|Year of offer||2019|
|Subject level||Graduate coursework|
|Fees||Subject EFTSL, Level, Discipline & Census Date|
The aims for this subject is for students to develop an understanding of the main algorithms used in natural language processing and text retrieval, for use in a diverse range of applications including search engines, machine translation, text mining, sentiment analysis, and question answering. Topics to be covered include text pre-processing, part-of-speech tagging, context-free grammars, n-gram language modelling, and text classification. The programming language used is Python.

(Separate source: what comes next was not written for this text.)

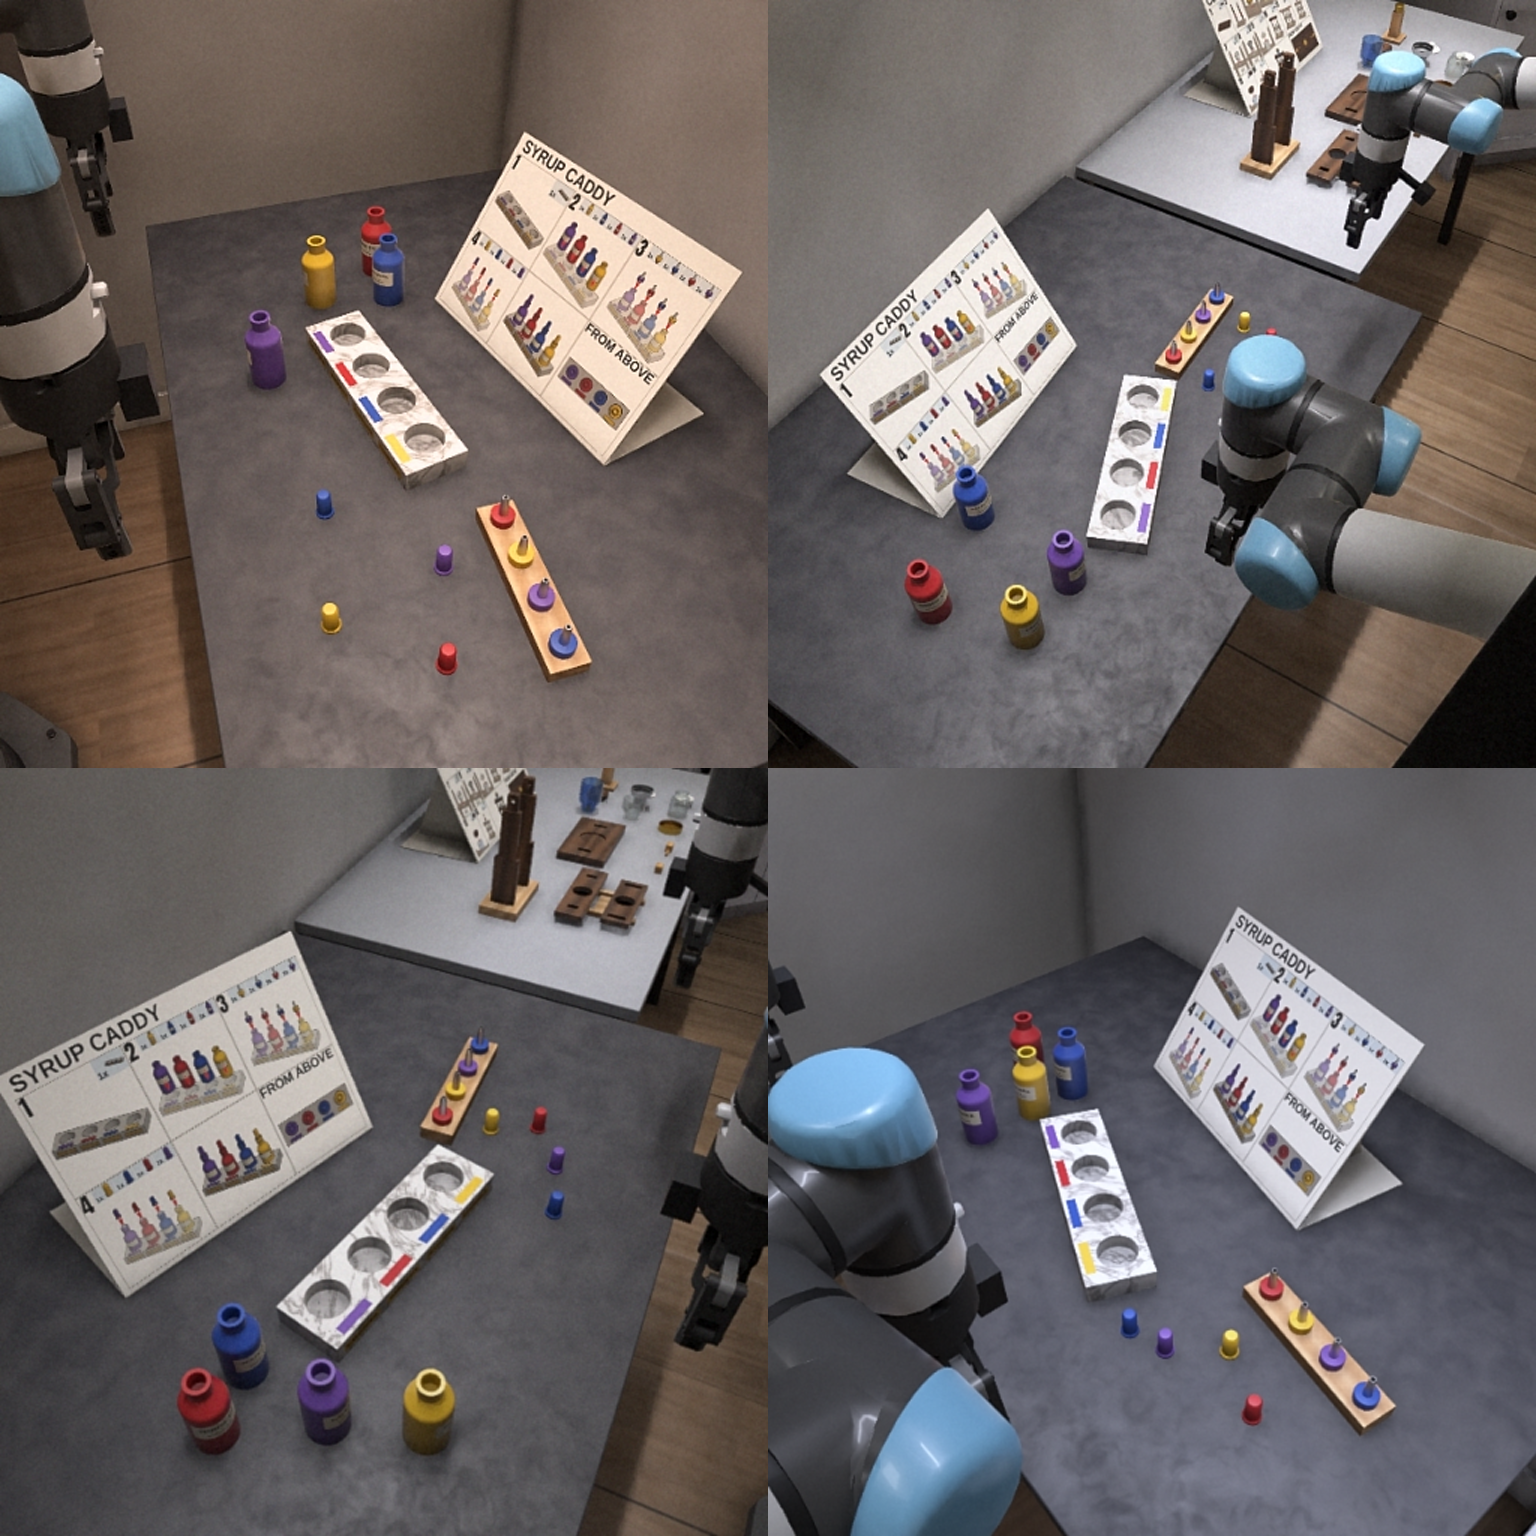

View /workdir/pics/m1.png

Topics covered may include:
- Text classification algorithms such as logistic regression
- Vector space models for natural language semantics
- Structured prediction, Hidden Markov models
- N-gram language modelling, including statistical estimation
- Alignment of parallel corpora
- Term indexing, term weighting for information retrieval
- Query expansion and relevance feedback
Intended learning outcomes
INTENDED LEARNING OUTCOMES (ILO)
On completion of this subject the student is expected to:
- Identify basic challenges associated with the computational modelling of natural language
- Understand and articulate the mathematical and/or algorithmic basis of common techniques used in natural language processing and information retrevial
- Implement relevant techniques and/or interface with existing libraries
- Carry out end-to-end research experiments, including evaluation with text corpora as well as presentation and interpretation of results.
On completing this subject, students should have the following skills:
- Formulate and implement algorithmic solutions to computational problems, with reference to the research literature
- Apply a systems approach to complex problems, and design for operational efficiency
- Design, implement and test programs for small and medium size problems in the Python programming language.